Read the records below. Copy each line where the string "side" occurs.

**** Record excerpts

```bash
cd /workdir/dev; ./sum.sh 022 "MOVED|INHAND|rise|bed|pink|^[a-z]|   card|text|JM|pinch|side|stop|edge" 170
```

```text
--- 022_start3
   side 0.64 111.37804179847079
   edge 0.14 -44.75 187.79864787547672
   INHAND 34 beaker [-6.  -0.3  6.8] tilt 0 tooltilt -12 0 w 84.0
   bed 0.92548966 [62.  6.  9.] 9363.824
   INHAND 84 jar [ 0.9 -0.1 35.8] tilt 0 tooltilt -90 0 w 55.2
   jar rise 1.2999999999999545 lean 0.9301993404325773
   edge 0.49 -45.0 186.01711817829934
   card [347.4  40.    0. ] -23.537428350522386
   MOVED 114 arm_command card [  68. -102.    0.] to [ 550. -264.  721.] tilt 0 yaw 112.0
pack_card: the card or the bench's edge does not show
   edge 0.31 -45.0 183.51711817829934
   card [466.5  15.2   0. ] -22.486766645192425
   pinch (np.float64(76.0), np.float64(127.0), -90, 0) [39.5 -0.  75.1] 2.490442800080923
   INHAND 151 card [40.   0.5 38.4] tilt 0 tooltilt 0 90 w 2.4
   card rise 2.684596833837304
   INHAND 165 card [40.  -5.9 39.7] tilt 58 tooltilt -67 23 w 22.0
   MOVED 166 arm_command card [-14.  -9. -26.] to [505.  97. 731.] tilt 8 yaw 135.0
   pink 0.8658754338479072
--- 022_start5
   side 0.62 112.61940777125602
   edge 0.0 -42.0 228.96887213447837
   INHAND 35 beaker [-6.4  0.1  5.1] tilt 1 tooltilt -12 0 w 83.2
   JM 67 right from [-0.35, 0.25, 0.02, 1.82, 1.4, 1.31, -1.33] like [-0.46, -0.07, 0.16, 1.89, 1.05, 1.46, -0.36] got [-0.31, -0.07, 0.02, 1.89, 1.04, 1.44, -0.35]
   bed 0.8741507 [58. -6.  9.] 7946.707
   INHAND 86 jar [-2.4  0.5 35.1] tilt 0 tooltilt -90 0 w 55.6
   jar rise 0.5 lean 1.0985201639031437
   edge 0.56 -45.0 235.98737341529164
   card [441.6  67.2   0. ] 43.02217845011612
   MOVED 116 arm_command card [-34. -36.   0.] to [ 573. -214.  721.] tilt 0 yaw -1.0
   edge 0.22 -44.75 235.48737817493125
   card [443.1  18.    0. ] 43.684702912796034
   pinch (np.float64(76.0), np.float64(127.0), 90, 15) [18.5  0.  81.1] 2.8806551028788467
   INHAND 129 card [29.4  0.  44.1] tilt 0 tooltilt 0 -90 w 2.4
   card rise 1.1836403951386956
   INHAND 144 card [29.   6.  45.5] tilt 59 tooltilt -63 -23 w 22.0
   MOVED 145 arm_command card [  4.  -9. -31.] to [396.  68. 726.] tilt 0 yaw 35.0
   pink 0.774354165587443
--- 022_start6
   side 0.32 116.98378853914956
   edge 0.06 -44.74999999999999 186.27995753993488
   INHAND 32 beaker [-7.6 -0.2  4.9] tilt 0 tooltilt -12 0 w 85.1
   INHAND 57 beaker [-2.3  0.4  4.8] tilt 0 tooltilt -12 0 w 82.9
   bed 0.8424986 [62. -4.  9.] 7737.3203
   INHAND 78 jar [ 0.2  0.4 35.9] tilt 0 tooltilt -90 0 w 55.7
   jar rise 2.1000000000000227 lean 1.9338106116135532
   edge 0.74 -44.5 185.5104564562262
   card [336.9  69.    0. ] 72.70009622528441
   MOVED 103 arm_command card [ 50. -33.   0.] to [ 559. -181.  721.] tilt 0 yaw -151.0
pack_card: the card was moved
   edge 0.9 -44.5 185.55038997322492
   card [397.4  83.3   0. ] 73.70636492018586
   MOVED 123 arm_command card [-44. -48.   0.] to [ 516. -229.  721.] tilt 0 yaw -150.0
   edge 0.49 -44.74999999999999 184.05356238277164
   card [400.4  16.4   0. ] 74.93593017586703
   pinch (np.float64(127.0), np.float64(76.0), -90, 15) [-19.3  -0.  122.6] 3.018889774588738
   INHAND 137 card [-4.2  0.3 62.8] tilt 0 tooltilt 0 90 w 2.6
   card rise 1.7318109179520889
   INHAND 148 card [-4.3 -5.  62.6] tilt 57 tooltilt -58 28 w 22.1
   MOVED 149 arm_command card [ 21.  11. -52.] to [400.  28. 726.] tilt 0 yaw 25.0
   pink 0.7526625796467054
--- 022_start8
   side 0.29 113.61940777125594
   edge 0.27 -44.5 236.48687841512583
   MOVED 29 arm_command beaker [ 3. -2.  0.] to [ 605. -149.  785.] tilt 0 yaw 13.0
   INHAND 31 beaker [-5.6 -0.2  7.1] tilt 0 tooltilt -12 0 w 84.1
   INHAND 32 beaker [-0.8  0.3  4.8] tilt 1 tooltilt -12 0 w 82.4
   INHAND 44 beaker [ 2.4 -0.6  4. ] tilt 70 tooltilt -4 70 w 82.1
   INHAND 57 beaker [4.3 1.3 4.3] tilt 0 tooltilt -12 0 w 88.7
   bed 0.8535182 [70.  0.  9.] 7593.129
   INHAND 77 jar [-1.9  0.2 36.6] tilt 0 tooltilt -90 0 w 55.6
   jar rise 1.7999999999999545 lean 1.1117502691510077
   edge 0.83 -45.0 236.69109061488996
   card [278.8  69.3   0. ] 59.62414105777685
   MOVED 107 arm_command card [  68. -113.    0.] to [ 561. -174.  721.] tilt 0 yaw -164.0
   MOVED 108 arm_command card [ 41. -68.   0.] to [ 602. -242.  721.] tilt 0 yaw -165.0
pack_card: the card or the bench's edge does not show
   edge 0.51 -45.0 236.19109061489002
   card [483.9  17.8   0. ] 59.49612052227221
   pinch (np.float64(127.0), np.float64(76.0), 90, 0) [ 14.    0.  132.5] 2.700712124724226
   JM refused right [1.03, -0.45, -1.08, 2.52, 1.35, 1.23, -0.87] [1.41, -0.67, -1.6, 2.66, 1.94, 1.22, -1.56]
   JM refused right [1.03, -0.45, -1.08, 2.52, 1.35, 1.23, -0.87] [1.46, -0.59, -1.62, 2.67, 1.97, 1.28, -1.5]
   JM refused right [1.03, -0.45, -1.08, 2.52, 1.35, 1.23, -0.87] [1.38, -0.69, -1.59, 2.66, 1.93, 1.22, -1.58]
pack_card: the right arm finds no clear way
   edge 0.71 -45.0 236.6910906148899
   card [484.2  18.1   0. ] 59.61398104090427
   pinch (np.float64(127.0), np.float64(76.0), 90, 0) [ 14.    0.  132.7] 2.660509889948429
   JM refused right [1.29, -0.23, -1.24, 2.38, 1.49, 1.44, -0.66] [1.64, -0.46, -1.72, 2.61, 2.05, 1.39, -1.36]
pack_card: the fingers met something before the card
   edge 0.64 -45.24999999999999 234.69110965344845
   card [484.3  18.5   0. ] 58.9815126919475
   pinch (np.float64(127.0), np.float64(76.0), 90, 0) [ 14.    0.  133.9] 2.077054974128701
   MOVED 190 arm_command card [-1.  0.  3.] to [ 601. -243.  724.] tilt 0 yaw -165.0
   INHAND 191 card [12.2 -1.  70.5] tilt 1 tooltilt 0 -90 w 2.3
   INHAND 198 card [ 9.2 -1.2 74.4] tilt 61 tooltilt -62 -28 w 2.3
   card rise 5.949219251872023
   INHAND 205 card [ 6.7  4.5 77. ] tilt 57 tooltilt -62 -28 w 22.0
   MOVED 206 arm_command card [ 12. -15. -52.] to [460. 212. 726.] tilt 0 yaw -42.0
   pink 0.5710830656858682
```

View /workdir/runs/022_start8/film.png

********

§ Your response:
cd /workdir/dev; ./sum.sh 022 "MOVED|INHAND|rise|bed|pink|^[a-z]|   card|text|JM|pinch|side|stop|edge" 170
   side 0.64 111.37804179847079
   side 0.62 112.61940777125602
   side 0.32 116.98378853914956
   side 0.29 113.61940777125594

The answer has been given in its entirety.